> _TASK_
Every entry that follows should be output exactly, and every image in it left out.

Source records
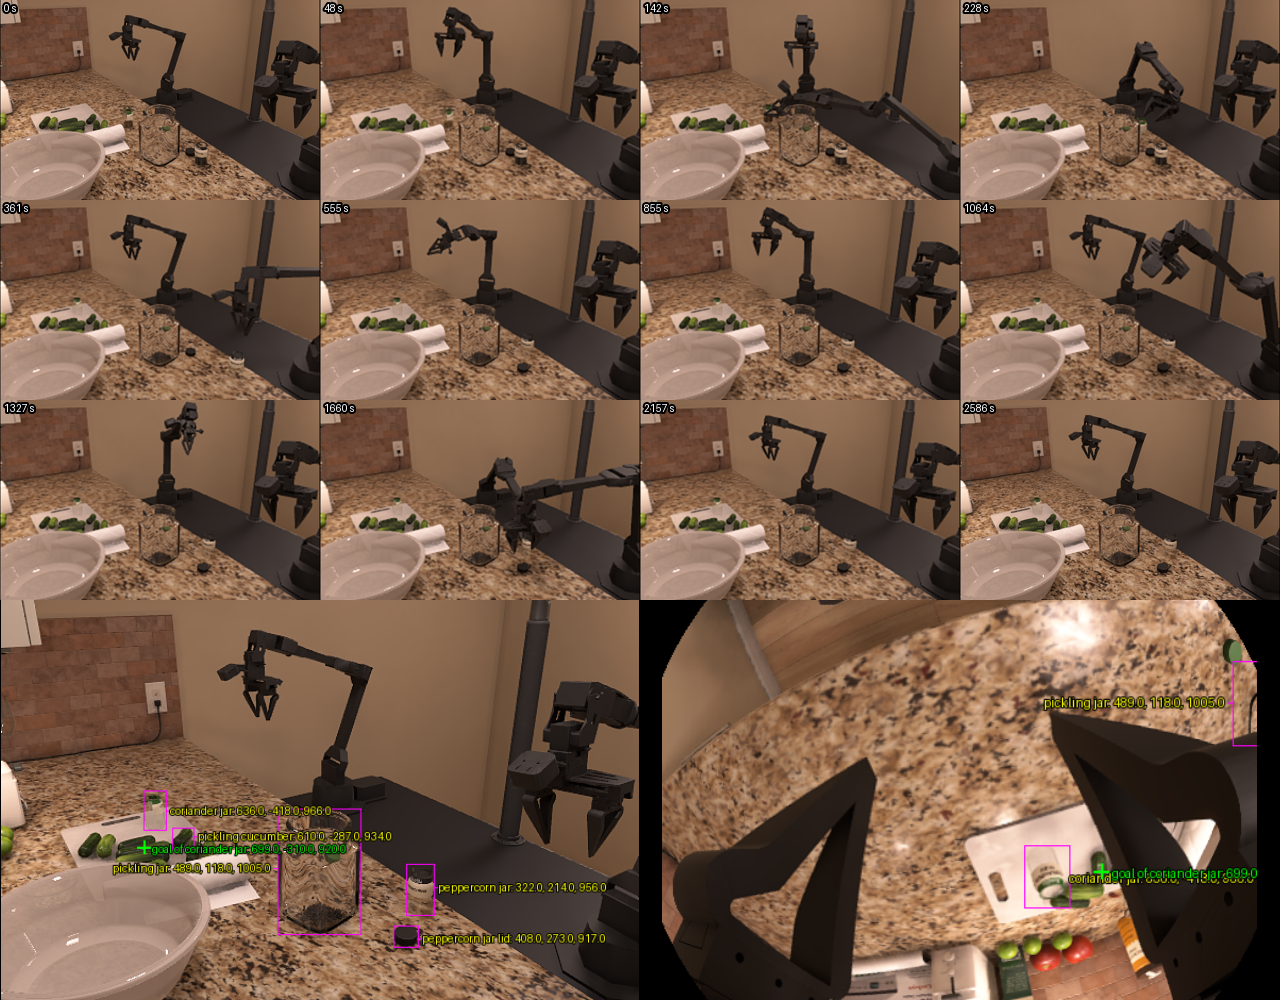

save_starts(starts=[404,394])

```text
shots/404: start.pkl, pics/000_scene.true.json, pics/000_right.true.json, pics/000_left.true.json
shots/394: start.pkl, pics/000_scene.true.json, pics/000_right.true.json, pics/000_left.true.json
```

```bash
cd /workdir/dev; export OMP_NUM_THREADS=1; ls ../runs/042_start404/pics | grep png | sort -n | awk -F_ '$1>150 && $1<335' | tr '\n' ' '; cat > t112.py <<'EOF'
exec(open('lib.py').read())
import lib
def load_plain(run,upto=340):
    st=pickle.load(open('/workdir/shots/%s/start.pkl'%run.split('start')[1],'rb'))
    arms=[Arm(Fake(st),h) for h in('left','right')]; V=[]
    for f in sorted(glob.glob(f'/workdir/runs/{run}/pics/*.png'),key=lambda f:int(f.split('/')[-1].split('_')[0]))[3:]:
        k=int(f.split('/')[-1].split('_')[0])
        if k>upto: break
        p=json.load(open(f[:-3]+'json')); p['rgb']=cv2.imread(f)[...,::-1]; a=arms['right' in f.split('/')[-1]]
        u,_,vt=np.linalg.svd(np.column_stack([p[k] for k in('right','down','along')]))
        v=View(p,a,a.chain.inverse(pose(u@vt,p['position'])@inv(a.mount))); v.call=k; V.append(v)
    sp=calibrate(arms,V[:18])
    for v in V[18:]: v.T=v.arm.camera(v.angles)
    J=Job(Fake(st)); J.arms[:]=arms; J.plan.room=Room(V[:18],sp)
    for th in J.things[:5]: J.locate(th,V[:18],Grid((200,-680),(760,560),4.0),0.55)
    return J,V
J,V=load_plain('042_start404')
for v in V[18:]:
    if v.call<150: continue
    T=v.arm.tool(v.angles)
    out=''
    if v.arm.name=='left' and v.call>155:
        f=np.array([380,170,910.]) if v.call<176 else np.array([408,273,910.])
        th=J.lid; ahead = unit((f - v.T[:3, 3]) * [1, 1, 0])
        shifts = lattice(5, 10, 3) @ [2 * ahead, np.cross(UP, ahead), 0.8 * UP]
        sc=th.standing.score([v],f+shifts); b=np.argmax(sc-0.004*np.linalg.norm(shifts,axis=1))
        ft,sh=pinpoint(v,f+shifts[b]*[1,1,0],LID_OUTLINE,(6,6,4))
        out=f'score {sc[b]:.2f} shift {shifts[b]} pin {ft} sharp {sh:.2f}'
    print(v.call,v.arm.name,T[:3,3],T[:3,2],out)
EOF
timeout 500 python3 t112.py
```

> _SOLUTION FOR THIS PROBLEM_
save_starts(starts=[404,394])

```text
shots/404: start.pkl, pics/000_scene.true.json, pics/000_right.true.json, pics/000_left.true.json
shots/394: start.pkl, pics/000_scene.true.json, pics/000_right.true.json, pics/000_left.true.json
```

```bash
cd /workdir/dev; export OMP_NUM_THREADS=1; ls ../runs/042_start404/pics | grep png | sort -n | awk -F_ '$1>150 && $1<335' | tr '\n' ' '; cat > t112.py <<'EOF'
exec(open('lib.py').read())
import lib
def load_plain(run,upto=340):
    st=pickle.load(open('/workdir/shots/%s/start.pkl'%run.split('start')[1],'rb'))
    arms=[Arm(Fake(st),h) for h in('left','right')]; V=[]
    for f in sorted(glob.glob(f'/workdir/runs/{run}/pics/*.png'),key=lambda f:int(f.split('/')[-1].split('_')[0]))[3:]:
        k=int(f.split('/')[-1].split('_')[0])
        if k>upto: break
        p=json.load(open(f[:-3]+'json')); p['rgb']=cv2.imread(f)[...,::-1]; a=arms['right' in f.split('/')[-1]]
        u,_,vt=np.linalg.svd(np.column_stack([p[k] for k in('right','down','along')]))
        v=View(p,a,a.chain.inverse(pose(u@vt,p['position'])@inv(a.mount))); v.call=k; V.append(v)
    sp=calibrate(arms,V[:18])
    for v in V[18:]: v.T=v.arm.camera(v.angles)
    J=Job(Fake(st)); J.arms[:]=arms; J.plan.room=Room(V[:18],sp)
    for th in J.things[:5]: J.locate(th,V[:18],Grid((200,-680),(760,560),4.0),0.55)
    return J,V
J,V=load_plain('042_start404')
for v in V[18:]:
    if v.call<150: continue
    T=v.arm.tool(v.angles)
    out=''
    if v.arm.name=='left' and v.call>155:
        f=np.array([380,170,910.]) if v.call<176 else np.array([408,273,910.])
        th=J.lid; ahead = unit((f - v.T[:3, 3]) * [1, 1, 0])
        shifts = lattice(5, 10, 3) @ [2 * ahead, np.cross(UP, ahead), 0.8 * UP]
        sc=th.standing.score([v],f+shifts); b=np.argmax(sc-0.004*np.linalg.norm(shifts,axis=1))
        ft,sh=pinpoint(v,f+shifts[b]*[1,1,0],LID_OUTLINE,(6,6,4))
        out=f'score {sc[b]:.2f} shift {shifts[b]} pin {ft} sharp {sh:.2f}'
    print(v.call,v.arm.name,T[:3,3],T[:3,2],out)
EOF
timeout 500 python3 t112.py
```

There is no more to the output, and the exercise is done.